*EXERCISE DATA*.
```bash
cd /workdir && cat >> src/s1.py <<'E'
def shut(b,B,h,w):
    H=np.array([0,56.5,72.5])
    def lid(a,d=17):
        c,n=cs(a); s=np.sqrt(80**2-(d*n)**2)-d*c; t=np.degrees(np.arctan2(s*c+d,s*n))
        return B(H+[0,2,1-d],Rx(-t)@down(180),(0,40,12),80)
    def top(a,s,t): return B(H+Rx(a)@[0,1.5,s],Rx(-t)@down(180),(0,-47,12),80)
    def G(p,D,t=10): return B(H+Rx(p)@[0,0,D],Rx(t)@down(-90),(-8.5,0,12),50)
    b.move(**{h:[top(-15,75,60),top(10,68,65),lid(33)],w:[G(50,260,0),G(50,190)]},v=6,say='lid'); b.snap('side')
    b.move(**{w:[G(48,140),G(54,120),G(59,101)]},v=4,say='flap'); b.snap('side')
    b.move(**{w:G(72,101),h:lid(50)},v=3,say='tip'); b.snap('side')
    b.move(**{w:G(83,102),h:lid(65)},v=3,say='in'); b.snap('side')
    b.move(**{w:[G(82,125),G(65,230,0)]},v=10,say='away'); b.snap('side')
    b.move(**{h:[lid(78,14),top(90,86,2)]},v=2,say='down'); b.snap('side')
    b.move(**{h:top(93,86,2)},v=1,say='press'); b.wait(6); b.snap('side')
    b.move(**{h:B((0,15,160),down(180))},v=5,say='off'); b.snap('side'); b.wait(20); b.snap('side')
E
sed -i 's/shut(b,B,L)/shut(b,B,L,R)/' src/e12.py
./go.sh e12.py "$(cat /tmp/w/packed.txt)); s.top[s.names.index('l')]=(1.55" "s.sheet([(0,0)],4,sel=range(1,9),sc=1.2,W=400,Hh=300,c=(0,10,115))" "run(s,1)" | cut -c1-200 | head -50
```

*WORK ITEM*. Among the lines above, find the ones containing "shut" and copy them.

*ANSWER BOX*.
def shut(b,B,h,w):
sed -i 's/shut(b,B,L)/shut(b,B,L,R)/' src/e12.py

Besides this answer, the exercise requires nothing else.